Otro wallaby, mucho más próximo a los grandes canguros, tuvo peor suerte. Se trata del «toolache» o wallaby gris (Ma-cropus grey/), una hermosa especie que habitaba las llanuras de Australia del Sur, donde era muy apreciada por su piel y como pieza de caza deportiva. John Gould lo describía como el animal más veloz que había visto en su vida, pero su celeridad y destreza en la fuga no le salvaron de la extinción a la que estaba destinado.

En 1910 se podía observar, en grandes grupos, en las zonas tapizadas de abundante hierba, y en grupos más pequeños o en solitario en las zonas más áridas; pero la caza intensiva y la competición con el ganado ovino por el alimento hicieron declinar sus efectivos a un ritmo vertiginoso. En 1923 sólo sobrevivía un reducido grupo de catorce ejemplares en Konetta, un pequeño rancho de Australia del Sur.

Ese mismo año, el profesor Wood Jones, experto en marsupiales, puso en marcha un plan para salvar la población superviviente. Intentó trasladar una parte de la población a una reserva integral en la isla Kangaroo, pero tuvo que desistir; cuando, con su equipo de colaboradores, se disponía a capturar algunos ejemplares, los wallabies se espantaron tanto y corrieron con tal ímpetu, que acabaron muriendo de agotamiento.

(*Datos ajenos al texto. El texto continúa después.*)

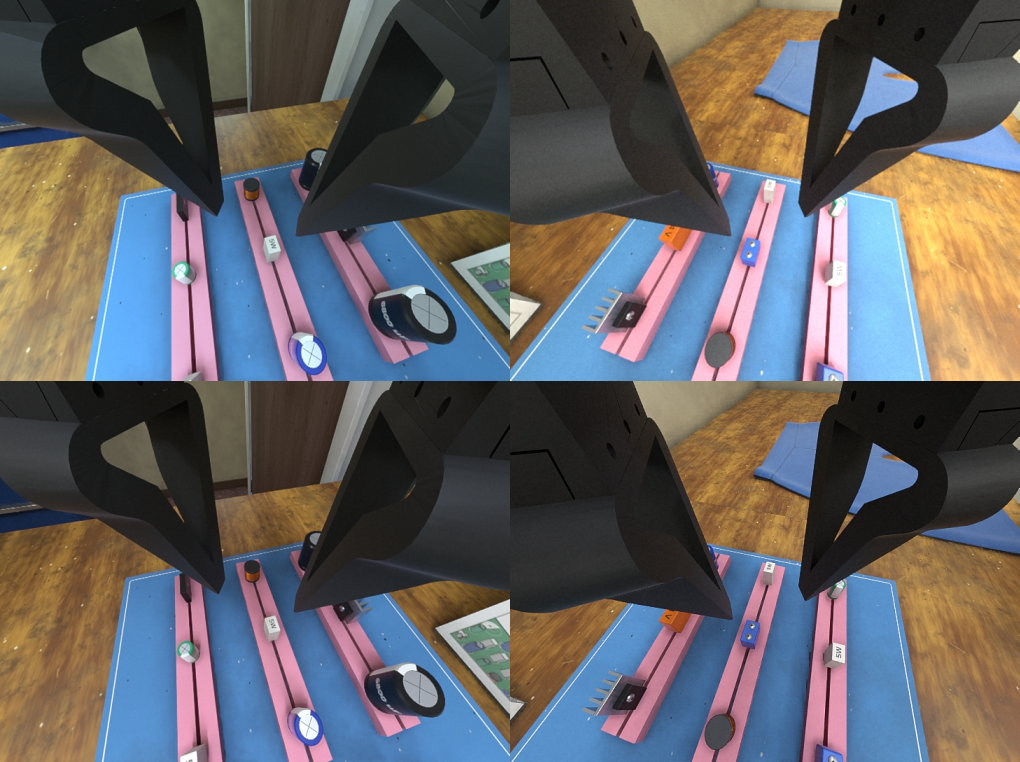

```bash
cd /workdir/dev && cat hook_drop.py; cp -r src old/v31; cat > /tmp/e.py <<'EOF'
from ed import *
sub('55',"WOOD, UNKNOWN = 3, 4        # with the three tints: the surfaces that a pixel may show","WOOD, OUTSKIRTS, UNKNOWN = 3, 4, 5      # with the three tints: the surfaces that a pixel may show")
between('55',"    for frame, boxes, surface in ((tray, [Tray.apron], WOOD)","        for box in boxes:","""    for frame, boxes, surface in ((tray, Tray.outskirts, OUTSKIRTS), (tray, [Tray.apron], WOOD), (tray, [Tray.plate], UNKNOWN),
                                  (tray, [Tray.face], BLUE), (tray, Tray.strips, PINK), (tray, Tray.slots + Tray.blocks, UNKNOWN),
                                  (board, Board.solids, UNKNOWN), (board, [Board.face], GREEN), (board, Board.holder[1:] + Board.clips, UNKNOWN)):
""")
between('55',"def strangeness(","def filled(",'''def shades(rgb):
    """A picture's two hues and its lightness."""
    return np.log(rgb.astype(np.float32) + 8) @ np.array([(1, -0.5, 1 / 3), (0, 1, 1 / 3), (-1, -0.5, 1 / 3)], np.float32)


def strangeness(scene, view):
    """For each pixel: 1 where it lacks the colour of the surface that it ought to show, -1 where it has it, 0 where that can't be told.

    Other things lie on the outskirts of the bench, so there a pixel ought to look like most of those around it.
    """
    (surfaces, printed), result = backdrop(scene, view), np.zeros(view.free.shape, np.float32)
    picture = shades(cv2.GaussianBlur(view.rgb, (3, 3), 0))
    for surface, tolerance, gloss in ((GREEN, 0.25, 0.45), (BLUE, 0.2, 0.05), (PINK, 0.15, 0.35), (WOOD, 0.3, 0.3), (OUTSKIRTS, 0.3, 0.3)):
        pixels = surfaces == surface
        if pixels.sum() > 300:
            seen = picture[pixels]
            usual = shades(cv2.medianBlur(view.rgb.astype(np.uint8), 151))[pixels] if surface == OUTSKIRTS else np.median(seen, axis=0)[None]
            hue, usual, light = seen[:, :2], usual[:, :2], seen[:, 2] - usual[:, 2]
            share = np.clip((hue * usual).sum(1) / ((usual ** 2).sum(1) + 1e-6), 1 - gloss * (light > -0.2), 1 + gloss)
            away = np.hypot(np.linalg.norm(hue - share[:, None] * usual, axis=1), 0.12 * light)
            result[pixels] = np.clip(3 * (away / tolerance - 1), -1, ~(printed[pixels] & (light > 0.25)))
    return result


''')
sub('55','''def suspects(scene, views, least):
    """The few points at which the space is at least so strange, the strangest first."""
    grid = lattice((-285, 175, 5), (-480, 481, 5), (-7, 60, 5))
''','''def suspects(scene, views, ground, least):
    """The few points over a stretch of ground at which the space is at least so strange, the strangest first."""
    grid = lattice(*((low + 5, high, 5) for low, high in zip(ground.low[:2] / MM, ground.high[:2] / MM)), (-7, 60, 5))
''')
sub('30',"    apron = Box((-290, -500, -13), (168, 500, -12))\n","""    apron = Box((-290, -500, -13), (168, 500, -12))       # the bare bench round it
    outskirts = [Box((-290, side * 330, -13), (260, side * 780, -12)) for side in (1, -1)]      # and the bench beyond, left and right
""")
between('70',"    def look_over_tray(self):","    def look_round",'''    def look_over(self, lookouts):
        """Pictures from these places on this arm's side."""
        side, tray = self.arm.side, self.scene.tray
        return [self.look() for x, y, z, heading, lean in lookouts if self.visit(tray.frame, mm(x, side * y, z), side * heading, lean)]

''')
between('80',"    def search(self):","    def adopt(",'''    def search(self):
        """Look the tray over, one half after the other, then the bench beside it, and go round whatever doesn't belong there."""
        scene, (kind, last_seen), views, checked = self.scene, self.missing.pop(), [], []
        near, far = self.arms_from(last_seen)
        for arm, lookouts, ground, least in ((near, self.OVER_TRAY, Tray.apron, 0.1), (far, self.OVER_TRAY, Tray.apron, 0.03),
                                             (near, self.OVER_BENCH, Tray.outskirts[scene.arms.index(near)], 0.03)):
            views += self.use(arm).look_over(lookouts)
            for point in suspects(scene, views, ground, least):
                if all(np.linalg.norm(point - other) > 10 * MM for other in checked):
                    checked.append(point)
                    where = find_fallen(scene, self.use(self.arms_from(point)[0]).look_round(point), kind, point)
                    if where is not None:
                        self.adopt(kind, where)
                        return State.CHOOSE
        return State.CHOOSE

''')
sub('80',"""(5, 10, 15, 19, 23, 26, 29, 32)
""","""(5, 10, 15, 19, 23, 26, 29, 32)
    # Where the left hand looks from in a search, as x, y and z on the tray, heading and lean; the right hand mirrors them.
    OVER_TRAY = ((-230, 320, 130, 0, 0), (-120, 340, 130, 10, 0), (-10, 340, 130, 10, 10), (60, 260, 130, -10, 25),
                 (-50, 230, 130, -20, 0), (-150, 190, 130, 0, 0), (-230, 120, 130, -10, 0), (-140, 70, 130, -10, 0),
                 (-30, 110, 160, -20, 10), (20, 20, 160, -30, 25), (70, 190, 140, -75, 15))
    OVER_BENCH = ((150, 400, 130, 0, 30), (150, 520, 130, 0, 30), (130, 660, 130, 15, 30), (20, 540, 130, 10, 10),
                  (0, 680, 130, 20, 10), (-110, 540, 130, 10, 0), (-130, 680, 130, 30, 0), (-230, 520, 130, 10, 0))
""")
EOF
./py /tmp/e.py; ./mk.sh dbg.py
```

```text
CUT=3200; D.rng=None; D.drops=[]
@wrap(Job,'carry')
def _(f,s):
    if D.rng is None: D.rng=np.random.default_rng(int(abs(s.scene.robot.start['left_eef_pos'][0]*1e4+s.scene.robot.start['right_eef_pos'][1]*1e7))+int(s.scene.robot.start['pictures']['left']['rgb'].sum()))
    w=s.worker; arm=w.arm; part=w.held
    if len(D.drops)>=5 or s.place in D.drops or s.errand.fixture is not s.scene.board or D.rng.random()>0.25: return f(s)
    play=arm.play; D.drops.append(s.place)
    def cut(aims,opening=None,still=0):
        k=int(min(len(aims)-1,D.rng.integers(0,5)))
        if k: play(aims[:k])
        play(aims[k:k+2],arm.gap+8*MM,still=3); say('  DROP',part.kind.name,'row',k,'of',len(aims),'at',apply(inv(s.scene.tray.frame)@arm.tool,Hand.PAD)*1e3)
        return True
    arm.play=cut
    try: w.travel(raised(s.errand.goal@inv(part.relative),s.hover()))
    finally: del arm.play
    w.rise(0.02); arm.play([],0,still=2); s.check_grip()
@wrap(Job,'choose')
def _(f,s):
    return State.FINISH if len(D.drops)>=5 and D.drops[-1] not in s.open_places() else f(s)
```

Un segundo intento, llevado a cabo meses más tarde, tuvo las mismas consecuencias funestas.

Casi todos los restantes wallabíes fueron muertos a tiros porque la campaña del profesor Wood Jones dio publicidad al rancho Konetta. Pero en 1937 el dueño del rancho rescató una hembra de toolache de las fauces de dos galgos y consiguió que viviera dos años más; probablemente fue el último representante de la especie en estado salvaje. En el zoológico de Adelaida, una pareja de toolaches sobrevivió dos o tres años más, pero no tuvo descendencia y la especie se extinguió para siempre.